ST. PAUL (AP) -- Allan Schuman is a master of the art of the sale who has spent a lifetime pitching his company, his products and, most of all, himself.
At a time when the 68-year-old Schuman might be off perfecting his chip shot or waxing about corporate values, he's still peddling soap -- and plenty of it -- as the chairman and chief executive of Ecolab Inc.
The St. Paul-based company, which makes industrial cleaners and sanitizers, has registered extraordinary growth during Schuman's eight years as CEO.
Schuman has done it with a combination of self-motivation, energy, attention to detail and a management style ranging from friendly and paternal to coldly demanding and, some say, overbearing. But even his critics give him credit for impressive leadership and unassailable results.
So Schuman's expected retirement in the next couple of years raises questions about what will happen to the company.
Schuman says he has no idea where his drive comes from, yet his life story offers clues.
Schuman is the only son of Russian Jewish immigrants in New York City. His parents wanted him to become a dentist, but didn't push him, Schuman says. They were hardworking, he says, but not savvy enough to provide direction.
In fact, Schuman says he's never had what he would consider a real mentor.
His earliest motivation to succeed, he says, may have been fear of privation. He slept on a foldout couch in the tiny Bronx apartment where he grew up with his parents and sister, and recalls being embarrassed to bring friends home.
"They'd say, 'Where's your bedroom?' I knew there was better."
At age 11, Schuman went to work at his father's butcher shop in Harlem. His life turned one day in the butcher shop, when he realized that the Schumans had won the trust of their Harlem customers -- no easy feat at the time. If he could win trust in Harlem, he figured, where couldn't he do it?
Schuman decided business was his path, and took leadership roles such as editing his high school newspaper and enrolling in ROTC at New York University. In 1957, he joined Ecolab as a junior salesman straight out of serving with the Army during the Korean War.
Why Ecolab? They had the best sales training program, he says.
Schuman's attention to detail is relentless. Schuman revels in the particulars other managers might brush aside -- the details of potential acquisition candidates, the order-fill rates of Ecolab's eight divisions, the salaries of people in companies Ecolab just acquired in Europe, the performance of an errant sales person. He's been known to take issue with the typeface on a warning label.
Schuman avidly digests financial data down to the pricing of particular products. He is eager to use a new software platform due in June that will provide a dizzying array of data from all eight divisions in real time.
"We'll know more about what's going on in the divisions than the divisions do," Schuman chuckles. "That way you can't get snowed in meetings."
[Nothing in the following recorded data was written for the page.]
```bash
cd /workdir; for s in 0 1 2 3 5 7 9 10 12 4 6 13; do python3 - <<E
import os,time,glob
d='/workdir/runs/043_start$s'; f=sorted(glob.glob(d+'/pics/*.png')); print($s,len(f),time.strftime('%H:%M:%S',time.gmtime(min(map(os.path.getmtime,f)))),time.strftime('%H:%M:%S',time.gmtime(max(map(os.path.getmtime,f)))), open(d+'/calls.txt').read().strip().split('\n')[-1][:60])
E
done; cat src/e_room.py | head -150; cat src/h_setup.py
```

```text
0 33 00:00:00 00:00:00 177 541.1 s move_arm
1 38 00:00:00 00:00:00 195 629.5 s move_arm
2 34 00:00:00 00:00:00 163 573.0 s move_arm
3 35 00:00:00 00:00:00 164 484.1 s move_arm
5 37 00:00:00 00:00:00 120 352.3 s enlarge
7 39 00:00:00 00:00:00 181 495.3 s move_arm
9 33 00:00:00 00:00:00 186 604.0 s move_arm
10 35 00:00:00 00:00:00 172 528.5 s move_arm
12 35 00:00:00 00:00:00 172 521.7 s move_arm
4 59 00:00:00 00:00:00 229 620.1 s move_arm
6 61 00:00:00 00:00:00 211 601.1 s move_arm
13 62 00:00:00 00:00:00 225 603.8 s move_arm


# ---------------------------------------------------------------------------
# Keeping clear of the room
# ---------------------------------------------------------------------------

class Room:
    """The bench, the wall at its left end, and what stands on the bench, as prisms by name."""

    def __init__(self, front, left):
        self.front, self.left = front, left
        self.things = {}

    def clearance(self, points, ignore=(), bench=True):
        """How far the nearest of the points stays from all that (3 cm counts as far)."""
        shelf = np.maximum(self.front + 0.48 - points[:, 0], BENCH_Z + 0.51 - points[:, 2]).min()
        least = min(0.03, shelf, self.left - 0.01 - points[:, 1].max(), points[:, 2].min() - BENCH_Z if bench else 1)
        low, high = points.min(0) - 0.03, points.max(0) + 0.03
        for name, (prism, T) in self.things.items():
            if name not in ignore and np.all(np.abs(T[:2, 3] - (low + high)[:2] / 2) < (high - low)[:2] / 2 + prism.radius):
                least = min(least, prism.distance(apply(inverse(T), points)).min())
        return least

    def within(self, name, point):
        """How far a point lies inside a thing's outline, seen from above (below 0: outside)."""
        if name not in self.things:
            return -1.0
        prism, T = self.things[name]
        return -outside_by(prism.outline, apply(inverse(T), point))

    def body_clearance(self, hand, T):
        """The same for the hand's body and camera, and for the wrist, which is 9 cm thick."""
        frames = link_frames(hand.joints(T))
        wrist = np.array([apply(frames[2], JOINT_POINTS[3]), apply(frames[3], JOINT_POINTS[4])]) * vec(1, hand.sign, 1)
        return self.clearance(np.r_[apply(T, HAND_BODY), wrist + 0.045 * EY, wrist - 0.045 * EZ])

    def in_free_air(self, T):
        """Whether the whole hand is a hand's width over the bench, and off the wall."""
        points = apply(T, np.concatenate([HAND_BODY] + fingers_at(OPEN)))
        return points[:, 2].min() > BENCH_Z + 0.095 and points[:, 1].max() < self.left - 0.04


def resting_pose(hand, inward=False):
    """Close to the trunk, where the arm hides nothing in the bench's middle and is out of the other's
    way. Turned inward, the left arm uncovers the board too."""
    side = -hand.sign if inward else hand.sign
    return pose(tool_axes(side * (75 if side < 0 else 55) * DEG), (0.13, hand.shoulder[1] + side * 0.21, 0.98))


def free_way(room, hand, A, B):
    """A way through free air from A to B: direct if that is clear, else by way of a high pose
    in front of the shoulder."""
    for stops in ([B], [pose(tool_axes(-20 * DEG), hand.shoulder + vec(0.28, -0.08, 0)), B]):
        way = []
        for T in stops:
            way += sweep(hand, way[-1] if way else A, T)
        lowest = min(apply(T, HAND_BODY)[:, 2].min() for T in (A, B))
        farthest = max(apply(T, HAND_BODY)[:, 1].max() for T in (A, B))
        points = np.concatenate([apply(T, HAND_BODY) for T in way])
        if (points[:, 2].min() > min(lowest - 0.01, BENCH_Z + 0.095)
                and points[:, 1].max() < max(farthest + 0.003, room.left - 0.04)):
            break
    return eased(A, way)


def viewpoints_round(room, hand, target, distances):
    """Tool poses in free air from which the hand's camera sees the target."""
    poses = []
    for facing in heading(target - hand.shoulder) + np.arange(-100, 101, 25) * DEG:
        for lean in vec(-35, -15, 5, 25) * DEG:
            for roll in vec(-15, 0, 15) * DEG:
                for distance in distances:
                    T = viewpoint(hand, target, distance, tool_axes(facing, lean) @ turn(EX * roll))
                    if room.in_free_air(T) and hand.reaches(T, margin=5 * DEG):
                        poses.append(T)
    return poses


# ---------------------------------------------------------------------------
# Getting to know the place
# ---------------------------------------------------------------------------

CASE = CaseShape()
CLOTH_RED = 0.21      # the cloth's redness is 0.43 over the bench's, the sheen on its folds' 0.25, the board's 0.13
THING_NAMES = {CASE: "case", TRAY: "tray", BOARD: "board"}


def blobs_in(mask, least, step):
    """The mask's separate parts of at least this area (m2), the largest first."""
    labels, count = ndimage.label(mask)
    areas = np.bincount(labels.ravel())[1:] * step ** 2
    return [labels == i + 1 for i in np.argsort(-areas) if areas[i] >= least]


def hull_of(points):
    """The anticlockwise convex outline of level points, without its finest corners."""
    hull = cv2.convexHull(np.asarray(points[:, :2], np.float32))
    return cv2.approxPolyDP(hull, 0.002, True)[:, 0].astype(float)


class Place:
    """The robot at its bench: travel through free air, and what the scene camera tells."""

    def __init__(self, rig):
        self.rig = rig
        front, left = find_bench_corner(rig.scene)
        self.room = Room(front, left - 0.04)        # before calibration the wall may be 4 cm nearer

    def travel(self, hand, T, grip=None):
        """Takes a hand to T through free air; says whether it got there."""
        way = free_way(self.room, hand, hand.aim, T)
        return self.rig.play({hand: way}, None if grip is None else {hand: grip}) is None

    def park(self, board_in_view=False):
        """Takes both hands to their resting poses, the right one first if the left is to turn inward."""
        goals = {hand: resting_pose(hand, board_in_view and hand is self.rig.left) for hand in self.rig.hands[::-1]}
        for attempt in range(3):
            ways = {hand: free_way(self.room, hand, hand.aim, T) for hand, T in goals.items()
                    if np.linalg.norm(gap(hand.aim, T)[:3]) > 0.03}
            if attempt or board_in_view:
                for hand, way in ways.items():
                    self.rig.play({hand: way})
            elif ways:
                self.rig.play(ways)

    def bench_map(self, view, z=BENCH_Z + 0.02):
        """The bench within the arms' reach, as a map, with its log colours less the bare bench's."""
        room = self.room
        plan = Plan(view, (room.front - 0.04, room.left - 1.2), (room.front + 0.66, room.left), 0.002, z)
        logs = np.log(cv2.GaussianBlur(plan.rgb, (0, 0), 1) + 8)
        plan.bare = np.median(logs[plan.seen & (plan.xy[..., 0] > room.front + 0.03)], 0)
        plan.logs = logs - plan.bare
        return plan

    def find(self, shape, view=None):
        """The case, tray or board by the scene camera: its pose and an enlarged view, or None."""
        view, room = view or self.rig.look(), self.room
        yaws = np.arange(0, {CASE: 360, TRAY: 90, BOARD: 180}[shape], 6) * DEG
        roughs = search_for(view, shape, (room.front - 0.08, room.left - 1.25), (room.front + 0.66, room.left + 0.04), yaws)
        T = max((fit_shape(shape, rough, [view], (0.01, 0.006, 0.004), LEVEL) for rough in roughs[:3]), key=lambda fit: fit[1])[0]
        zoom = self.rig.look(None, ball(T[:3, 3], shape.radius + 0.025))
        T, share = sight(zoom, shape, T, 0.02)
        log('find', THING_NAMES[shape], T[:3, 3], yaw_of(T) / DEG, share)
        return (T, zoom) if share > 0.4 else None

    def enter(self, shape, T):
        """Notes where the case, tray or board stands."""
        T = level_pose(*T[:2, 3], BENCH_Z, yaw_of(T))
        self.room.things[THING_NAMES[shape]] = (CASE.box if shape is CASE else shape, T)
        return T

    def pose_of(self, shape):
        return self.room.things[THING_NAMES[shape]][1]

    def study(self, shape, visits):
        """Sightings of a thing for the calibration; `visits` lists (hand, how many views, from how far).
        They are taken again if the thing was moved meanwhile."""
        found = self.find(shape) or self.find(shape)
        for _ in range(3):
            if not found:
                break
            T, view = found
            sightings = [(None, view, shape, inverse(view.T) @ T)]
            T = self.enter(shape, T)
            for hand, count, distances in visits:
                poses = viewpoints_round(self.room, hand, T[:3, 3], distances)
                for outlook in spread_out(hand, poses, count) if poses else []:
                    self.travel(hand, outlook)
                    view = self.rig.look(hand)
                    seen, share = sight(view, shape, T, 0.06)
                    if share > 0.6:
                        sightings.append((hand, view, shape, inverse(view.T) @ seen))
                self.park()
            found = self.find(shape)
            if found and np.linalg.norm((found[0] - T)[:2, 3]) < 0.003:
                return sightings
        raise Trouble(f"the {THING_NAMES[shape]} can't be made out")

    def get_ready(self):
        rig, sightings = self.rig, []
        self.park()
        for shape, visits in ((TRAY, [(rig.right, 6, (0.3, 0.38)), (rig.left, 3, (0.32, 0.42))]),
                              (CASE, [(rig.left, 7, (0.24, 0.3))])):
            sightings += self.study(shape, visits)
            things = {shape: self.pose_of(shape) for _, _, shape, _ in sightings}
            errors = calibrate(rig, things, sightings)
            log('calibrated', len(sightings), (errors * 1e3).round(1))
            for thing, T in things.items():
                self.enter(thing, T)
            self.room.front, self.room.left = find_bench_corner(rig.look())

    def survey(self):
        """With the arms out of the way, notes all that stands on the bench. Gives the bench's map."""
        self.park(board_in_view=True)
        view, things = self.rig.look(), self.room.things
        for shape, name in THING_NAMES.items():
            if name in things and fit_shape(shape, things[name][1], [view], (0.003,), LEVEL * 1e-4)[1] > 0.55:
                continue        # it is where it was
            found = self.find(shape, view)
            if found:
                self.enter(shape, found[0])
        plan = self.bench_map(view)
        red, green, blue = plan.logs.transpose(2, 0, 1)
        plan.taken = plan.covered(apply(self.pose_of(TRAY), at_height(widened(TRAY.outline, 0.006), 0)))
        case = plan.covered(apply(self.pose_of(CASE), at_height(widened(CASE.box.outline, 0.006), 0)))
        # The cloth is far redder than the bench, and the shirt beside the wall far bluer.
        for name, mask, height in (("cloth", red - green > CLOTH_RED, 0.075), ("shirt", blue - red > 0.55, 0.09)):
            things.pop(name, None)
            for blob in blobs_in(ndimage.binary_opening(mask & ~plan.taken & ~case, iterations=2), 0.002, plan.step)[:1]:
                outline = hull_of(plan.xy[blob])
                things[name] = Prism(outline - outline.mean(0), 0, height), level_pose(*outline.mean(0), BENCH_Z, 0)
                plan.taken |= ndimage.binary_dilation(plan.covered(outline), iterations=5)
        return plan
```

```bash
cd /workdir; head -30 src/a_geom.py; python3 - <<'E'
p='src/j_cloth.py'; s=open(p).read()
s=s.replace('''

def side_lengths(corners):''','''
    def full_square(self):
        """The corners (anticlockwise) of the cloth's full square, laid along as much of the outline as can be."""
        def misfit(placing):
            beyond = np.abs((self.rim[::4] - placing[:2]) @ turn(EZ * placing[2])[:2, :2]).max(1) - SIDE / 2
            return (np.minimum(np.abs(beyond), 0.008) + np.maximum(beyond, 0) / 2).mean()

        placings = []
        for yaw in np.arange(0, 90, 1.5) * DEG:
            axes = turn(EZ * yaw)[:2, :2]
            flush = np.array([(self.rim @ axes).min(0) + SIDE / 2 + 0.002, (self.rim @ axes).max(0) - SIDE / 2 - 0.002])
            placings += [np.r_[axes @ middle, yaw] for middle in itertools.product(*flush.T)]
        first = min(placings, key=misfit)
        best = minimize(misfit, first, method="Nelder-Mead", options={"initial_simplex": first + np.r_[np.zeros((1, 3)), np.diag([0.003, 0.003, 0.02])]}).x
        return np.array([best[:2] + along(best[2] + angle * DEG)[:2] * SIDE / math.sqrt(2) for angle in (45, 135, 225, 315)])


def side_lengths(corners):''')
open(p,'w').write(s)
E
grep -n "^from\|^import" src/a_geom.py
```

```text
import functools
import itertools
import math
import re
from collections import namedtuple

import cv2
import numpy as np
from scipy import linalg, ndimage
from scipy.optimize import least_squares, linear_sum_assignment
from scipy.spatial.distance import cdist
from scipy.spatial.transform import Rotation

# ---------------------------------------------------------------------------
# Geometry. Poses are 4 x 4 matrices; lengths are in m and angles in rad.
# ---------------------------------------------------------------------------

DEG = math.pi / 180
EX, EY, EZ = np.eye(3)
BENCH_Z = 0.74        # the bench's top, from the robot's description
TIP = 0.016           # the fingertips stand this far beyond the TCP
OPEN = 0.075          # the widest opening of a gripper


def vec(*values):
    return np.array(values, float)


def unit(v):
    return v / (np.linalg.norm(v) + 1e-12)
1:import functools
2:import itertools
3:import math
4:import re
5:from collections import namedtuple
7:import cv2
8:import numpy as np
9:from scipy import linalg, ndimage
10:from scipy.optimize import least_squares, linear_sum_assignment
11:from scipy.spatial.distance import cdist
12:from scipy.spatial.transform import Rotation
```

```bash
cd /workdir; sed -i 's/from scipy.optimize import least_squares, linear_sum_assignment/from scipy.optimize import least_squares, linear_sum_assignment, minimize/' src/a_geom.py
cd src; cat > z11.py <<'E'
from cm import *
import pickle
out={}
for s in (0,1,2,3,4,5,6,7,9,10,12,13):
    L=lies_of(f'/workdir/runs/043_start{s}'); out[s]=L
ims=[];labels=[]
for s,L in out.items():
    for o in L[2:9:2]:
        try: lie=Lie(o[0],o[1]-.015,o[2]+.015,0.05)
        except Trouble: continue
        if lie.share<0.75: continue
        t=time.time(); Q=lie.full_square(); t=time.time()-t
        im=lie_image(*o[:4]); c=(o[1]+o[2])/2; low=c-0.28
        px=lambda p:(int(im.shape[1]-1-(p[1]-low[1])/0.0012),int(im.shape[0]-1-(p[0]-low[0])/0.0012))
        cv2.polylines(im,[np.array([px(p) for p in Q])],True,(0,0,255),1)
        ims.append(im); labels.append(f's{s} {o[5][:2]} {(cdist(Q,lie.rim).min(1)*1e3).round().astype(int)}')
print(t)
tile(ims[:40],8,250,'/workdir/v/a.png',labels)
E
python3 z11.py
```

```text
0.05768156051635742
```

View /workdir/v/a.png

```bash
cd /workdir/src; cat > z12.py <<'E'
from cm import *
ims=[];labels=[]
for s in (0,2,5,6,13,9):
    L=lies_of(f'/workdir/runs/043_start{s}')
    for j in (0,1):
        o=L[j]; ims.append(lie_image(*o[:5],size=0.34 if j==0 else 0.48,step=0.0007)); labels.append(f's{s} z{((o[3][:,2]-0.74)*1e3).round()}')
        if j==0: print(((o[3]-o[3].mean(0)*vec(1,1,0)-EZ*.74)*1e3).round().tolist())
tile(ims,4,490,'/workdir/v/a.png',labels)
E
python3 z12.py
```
Schuman's hands are on nearly every aspect of Ecolab's business -- down to the size of the white chef's hat on a plastic Pillsbury doughboy soap dispenser that an Ecolab marketing group is tinkering with. Schuman is particularly fond of this project, among the first of Ecolab's new ventures into consumer products. But the hat is wrong.
"It's too big," he frets.
Schuman's attention to all things big and small has paid off. During his eight-year tenure as chief executive, Ecolab's stock has nearly quadrupled in value, and the company has solidified its spot as the world's dominant supplier of industrial cleaners and sanitizers. Defying the economic slowdown, Ecolab sales reached $3.4 billion last year, and its stock remains at near-record highs around $50, outperforming the S&P 500 by a wide margin.
Schuman's goals are to achieve earnings-per-share growth of 15 percent, to re-enter the consumer products market and to have 30 percent of Ecolab's growth over the next five years come from acquisitions.
Buffering Ecolab -- besides the natural law that things keep getting dirty -- is that people have continued eating out despite the slowdown, and 35 percent of Ecolab's sales come from restaurants. The company also boosted its bottom line last year by closing some facilities, paring products and laying off more than 500 people.
Schuman made out well. One of Minnesota's most highly paid executives, he received a base salary of $925,000 last year. Add in the $1.5 million bonus, life insurance premiums, company Mercedes, club memberships and matching 401(k) contributions and he earned $2.6 million. He also netted $15.4 million by exercising 485,600 stock options and received another 320,000 stock options that could be worth $10 million or more in the future.
Schuman is ushering Ecolab into a new era. Last summer's merger of Johnson Wax Professional and the DiverseyLever unit of Unilever created a powerhouse competitor for Ecolab across the river in Wisconsin. The new JohnsonDiversey is now the No. 2 industrial and institutional cleaning supplies manufacturer after Ecolab, with an estimated 14 percent global market share compared to Ecolab's 17 percent.
Financial analysts say the fragmented world of industrial cleaners is big enough for both. JohnsonDiversey has taken on significant debt and will be internally focused for a year or so, they say. "There's tons of business to be had without ever really rubbing elbows," says Mark Gulley, an analyst at Banc of America Securities in New York.